Africans are compelled to remember that while President Obama’s victory is “historic” in form, it is not historic in essence. An individual never makes history because only the masses can truly make history. In this instance, history that benefits the African masses will be made only if those who have supported President Obama join with the oppressed around the world in waging a relentless, uncompromising struggle to change those US positions and policies which are harmful to humanity. African people must increase movement toward the next vital step of building a permanent organization that will fight for a united socialist Africa that will give genuine power to Africans throughout the world instead of the mythical “power” that capitalists say a President possesses.
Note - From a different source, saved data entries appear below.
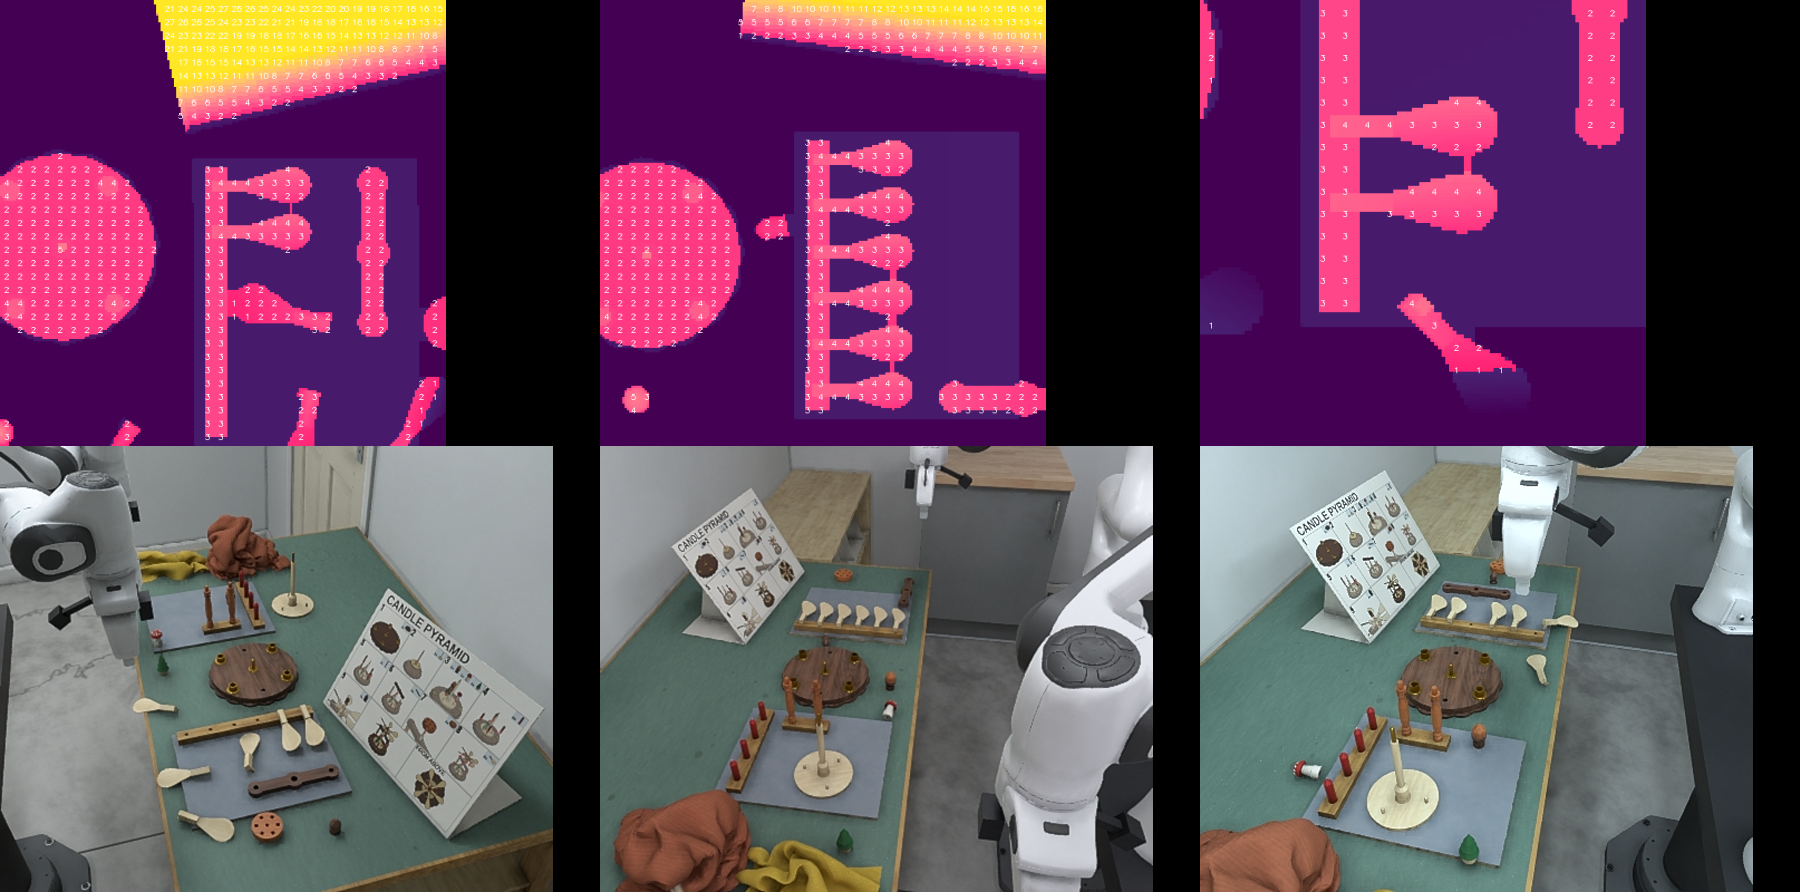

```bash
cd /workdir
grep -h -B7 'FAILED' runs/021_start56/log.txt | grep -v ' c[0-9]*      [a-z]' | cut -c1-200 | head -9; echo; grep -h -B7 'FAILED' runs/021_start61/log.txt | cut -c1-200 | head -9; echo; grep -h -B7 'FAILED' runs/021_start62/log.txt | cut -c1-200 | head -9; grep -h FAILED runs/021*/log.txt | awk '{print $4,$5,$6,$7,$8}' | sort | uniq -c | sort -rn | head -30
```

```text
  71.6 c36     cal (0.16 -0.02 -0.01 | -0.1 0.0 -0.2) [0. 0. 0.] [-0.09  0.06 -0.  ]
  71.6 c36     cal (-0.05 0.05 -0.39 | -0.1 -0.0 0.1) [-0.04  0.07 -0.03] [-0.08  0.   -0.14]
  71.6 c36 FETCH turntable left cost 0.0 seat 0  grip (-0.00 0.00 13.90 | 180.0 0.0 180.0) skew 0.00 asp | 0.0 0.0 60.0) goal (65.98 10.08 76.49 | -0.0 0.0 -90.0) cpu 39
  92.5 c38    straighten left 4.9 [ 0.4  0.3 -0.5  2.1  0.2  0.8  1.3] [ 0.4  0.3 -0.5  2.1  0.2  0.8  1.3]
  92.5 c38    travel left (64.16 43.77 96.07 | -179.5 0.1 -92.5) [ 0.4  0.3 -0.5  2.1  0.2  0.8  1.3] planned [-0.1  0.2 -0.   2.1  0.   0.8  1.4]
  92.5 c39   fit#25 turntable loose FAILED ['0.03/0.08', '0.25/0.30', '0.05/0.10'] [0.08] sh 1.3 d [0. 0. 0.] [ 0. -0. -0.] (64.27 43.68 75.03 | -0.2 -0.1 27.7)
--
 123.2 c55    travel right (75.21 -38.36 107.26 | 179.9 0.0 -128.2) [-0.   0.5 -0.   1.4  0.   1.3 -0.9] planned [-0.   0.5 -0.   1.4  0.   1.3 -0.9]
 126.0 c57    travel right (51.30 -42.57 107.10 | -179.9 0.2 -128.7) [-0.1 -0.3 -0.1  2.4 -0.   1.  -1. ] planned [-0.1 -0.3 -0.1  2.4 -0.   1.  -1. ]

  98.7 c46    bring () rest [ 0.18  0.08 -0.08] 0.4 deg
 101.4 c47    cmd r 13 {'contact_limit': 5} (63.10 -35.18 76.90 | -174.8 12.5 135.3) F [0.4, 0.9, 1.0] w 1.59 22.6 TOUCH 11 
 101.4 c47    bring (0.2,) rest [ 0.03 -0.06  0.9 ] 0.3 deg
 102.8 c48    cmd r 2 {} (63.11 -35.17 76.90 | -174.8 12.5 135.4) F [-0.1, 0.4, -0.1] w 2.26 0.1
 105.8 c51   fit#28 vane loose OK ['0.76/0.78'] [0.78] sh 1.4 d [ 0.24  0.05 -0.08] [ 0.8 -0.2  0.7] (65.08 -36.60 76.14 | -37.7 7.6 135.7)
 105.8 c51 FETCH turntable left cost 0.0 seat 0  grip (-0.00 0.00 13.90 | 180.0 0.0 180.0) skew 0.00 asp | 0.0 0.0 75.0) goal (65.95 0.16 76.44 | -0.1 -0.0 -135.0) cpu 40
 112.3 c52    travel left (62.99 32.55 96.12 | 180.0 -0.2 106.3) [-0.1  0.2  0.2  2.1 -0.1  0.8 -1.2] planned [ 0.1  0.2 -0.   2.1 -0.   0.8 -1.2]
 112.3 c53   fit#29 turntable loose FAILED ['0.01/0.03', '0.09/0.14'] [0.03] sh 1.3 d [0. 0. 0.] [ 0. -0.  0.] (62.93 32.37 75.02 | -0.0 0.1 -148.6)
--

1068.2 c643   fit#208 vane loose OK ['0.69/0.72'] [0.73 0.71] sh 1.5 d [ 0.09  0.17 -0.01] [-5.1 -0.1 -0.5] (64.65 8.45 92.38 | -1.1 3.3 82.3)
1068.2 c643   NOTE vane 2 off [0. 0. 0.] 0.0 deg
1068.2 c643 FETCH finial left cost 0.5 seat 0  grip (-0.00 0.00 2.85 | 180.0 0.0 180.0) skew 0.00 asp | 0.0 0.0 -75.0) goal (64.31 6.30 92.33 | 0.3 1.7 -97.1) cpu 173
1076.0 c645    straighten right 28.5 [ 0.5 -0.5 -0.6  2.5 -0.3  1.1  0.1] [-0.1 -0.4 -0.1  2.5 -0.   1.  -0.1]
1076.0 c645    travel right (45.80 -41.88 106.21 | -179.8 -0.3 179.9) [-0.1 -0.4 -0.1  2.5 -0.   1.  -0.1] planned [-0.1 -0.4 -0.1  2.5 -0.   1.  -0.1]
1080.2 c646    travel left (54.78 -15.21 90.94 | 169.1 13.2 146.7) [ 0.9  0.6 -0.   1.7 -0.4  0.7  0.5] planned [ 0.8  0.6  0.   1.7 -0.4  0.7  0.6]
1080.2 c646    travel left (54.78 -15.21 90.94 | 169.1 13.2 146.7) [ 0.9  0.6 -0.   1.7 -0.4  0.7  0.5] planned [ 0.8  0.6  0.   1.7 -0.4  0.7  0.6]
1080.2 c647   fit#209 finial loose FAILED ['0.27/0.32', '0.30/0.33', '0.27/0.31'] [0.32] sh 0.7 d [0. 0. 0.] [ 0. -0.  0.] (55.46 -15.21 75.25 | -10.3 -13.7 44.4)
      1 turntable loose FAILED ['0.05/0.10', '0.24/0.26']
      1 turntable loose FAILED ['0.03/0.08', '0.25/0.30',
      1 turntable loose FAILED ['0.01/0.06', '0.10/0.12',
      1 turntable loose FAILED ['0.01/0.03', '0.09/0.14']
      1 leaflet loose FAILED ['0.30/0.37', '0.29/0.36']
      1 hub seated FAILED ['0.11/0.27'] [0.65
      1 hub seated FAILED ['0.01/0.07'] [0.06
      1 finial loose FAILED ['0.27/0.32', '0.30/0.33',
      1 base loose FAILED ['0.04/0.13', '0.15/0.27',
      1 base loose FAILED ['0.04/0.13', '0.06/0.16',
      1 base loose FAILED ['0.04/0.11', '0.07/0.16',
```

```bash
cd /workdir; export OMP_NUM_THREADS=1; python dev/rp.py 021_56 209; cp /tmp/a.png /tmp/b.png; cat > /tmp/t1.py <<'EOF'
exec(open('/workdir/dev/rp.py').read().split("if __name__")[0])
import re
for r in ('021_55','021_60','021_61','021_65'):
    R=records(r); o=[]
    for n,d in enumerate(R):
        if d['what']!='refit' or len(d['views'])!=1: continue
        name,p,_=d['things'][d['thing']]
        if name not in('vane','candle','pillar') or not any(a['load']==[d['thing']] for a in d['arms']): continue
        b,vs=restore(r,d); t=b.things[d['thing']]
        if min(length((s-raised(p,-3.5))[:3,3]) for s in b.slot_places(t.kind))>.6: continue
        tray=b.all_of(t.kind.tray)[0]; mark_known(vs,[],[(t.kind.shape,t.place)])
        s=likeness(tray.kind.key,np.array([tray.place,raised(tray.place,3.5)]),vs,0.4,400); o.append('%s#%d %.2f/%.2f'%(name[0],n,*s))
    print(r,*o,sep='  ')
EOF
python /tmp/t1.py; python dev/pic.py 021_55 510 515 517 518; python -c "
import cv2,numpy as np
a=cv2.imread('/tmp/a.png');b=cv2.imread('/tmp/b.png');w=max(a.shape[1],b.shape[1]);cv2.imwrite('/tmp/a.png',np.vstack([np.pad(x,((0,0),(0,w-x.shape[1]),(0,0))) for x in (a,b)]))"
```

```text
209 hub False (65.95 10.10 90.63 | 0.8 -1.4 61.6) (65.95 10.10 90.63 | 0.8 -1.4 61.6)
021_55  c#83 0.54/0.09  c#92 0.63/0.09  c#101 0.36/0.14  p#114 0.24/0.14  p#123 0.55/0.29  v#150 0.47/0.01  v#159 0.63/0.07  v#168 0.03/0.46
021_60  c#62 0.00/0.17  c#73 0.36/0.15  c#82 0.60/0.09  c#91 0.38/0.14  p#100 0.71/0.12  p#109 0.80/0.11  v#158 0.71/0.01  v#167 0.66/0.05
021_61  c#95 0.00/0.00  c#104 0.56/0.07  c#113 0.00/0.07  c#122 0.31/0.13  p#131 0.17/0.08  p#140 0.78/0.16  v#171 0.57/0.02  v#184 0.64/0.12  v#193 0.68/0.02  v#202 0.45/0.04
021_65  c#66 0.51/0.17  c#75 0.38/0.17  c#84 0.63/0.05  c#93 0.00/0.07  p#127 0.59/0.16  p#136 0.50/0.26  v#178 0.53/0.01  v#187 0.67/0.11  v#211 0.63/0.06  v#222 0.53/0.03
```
We must keep in mind that the ultimate enemy of African people is capitalism and imperialism. Capitalism was not defeated on the 4th of November, 2008, only a touch up that represents the peoples gaining strength and a growing crisis in capitalism’s neo-liberal policies. Kwame Nkrumah said in his book Conscienscism on page 72 the following about reform,
“The essence of reform is to combine a continuity of fundamental principle, with a tactical change in the manner of expression of the fundamental principle. Reform is not a change in the thought, but one in its manner of expression, not a change in what is said but one in idiom.”
The principles of capitalism are deceit, oppression and exploitation. These principles are counter to the principles of African people and the foundations of positive human development. The African masses must formulate our own revolutionary agenda and uncompromisingly fight for the supremacy of that agenda. We must not be led into following an agenda that is counter to our development, regardless of who is the mouthpiece for the other agenda.
Therefore, the A-APRP calls upon Africans worldwide to engage in the following positive action:
- Join or support the A-APRP. If you don’t join or support the A-APRP then join an organization that is fighting for the liberation of African people.
- Build an African United Front (coalition of African organizations) wherever you are living to create the conditions for more qualitative unity among African people
- Attend and support African Liberation Day which is organized on or around May 25th every year.
FORWARD TO A MASS PEOPLE’S DEMOCRACY, FORWARD TO ONE UNIFIED SOCIALIST AFRICA!